Recent study of SSEs is focused on RT ionic conductivites, higher charge-transport efficiency. Why is that? There are three major market demands for EES which are transportation, grid storage, and residential power-backup applications. This means, in the future, we need to concern about practical issues like safety problems.

Now, all solid-state processing uses bipolar electrodes, which make grid storage be larger and increase energy density. Also, Multiple electrolyte and electrolyte-electrode interface designs enable the long-term, dendrite-free cycling of energy-dense metals, so primary requirements for SSEs will be decreasing the cost of weight, increasing efficiency of interfacial ion transport, environmental stability and long-term chemical, structural and mechanical stabilities

In historical views, SSEs started about 200 years ago by Micheal Faraday, however most of the design concepts emerged in 1960s with classifing SSEs by SIEs(solid inorganic electrolytes) and SPEs(solid polymer electrolytes)

Properties of SIEs and SPEs

Pros and cons for SIEs and SPEs are shown by table in below.

  SIEs SPEs
Pros - high ionic conductivites
- high moduli
- wide and high electrochemical stability windows
- excellent thermal stability		 - ease of synthesis
- chemical stability
- low cost
- compatibility with large-scale manufacturing process
- mechanical toughness
Cons - manufacturing difficulties (such as fragility on large areas)
- poor interfacial charge transport (compared with liquid electrolytes
- risk of metal dendrite growth along grain boundaries at low current densities
- high cost
- poor environmental stability		 - low dielectric constant -> hard to facilitate ion-pair dissocation
- crystaline lattice hinder the motion of cation

To overcome these challenges, SIE materials have been designed to enable elevated ionic conductivity (but ionic conductivity of SIEs is pros… No idea..) or more fundamentally, decreasing electrostatic forces1 which drop the transportation and ion conductivity within the material by increasing distance between the mobile cation and neighbouring anions.

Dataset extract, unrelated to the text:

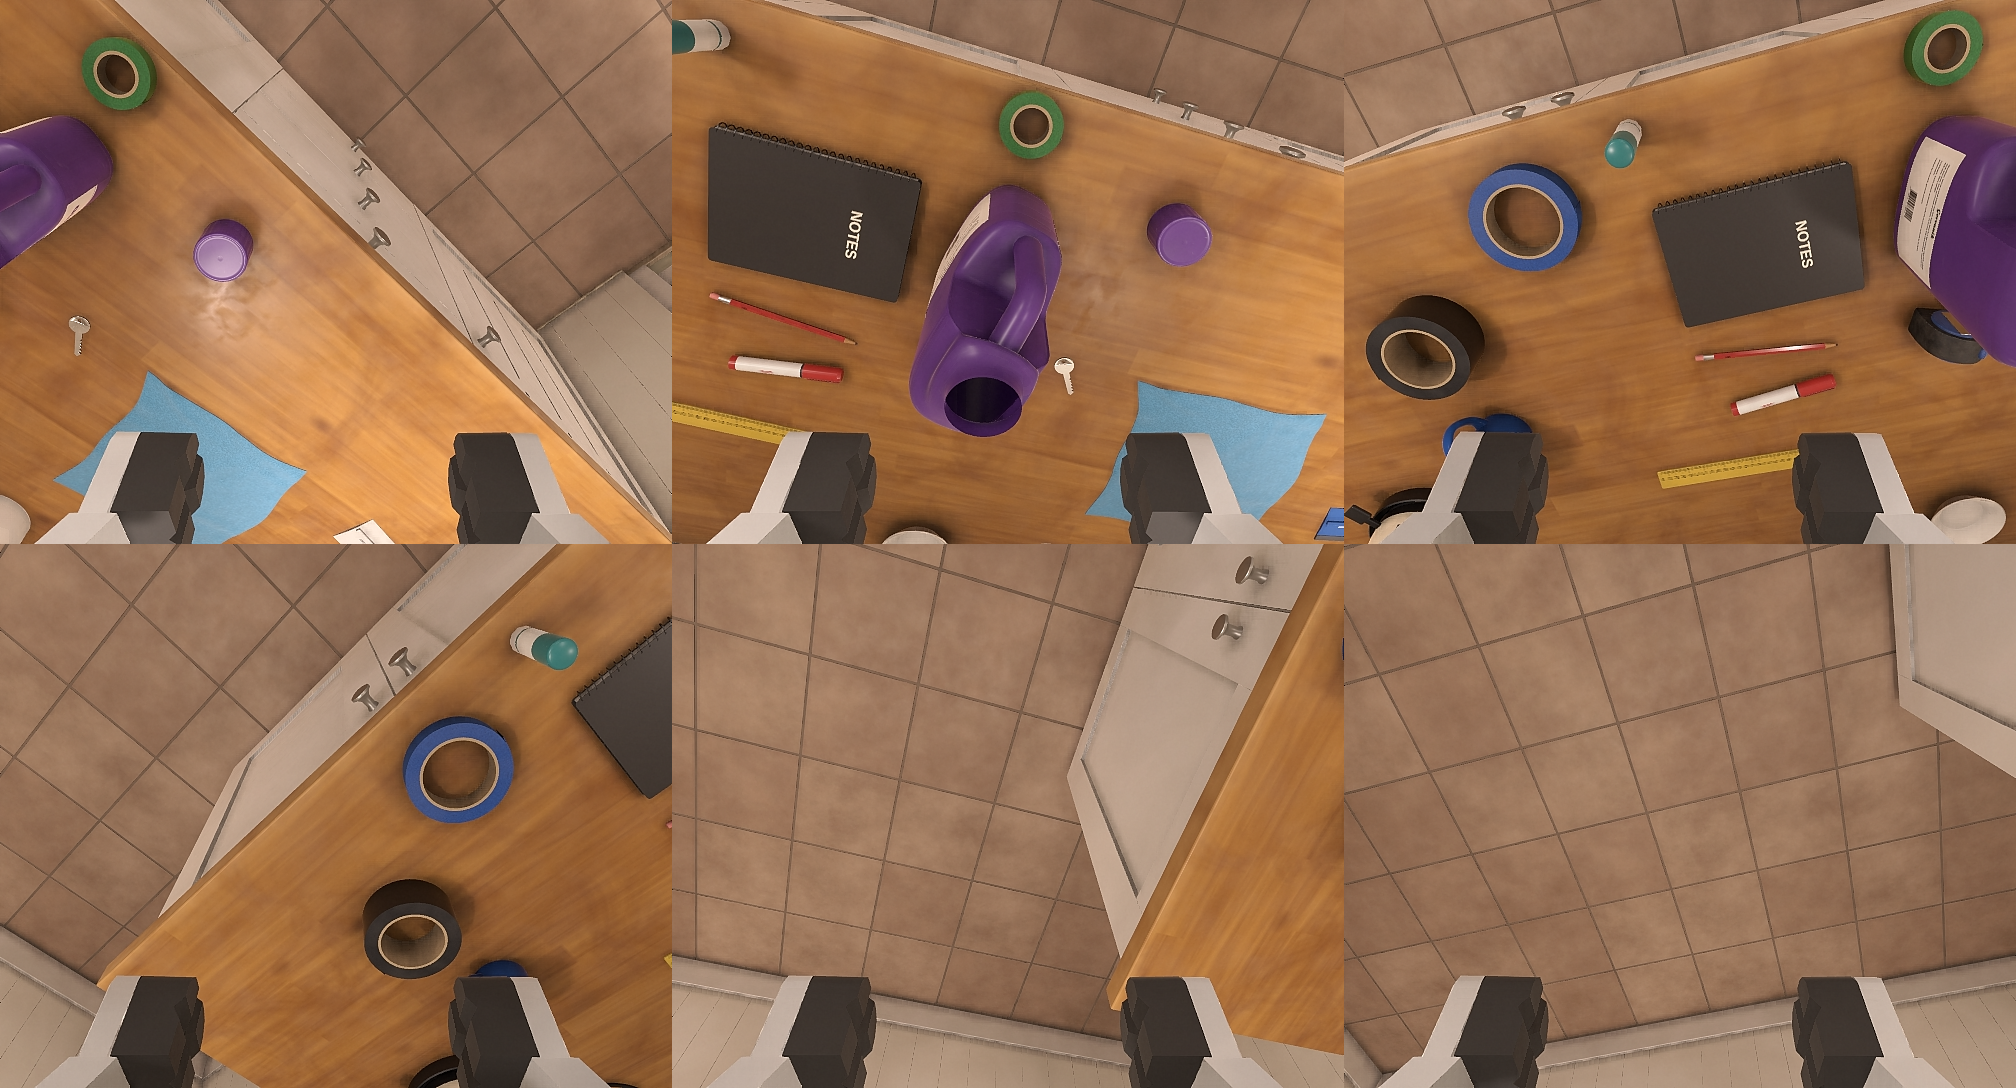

The process responsible for ion-pair dissociation for SPE materials , even if we use PEO, PAN, PMMA, etc in which the electron-withdrawing groups enable ion-pair dissocation, lead to dynamic association between mobile cations and the long-chain molecules. That is why crystaline lattice disturb the motion of cation. Therefore, to conquest these issues, there are physical and chemical strategies to design SPEs that frustrate crystallization to enable acceptable ionic conductivities.

As above, there are distinct advantage and disadvantage of each material. If we make the formation of SIE-SPE composites which has both good features, It will be attractive step. For example, addition of inert inorganic particles (SIEs) into ion-conductive engineering polymers such as PEO (SPEs) increases the mechanical strength and thermal stability etc. Over past 5 years, lots of remedies of various SSEs has emerged. those areas of study aslo include the mechanical heterogenity. Still, there are two major materials that we classify, the interest of composites will cross these boundaries.

  1. Coulomb Force ($=\frac{q_1q_2}{\epsilon r^2}$). Therefore, increasing distance will drop it.